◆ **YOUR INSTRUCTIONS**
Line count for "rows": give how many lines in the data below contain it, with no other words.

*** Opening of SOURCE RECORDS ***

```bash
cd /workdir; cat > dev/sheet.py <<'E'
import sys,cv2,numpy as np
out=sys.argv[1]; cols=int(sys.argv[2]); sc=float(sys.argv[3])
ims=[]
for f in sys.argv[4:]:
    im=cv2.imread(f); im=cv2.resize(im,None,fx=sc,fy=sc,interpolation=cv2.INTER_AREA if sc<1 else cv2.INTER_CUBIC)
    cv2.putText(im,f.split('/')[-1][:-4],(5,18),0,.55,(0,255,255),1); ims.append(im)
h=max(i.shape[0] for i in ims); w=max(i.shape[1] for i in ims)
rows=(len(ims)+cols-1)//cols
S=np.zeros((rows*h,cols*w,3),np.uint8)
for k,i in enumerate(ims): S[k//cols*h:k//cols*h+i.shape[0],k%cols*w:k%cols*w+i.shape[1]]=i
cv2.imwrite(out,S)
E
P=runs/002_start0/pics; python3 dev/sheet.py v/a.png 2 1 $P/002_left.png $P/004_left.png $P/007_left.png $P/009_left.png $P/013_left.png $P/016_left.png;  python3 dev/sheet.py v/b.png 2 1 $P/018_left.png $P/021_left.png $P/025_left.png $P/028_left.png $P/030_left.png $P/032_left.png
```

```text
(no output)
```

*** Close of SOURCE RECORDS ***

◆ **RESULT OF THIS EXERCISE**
2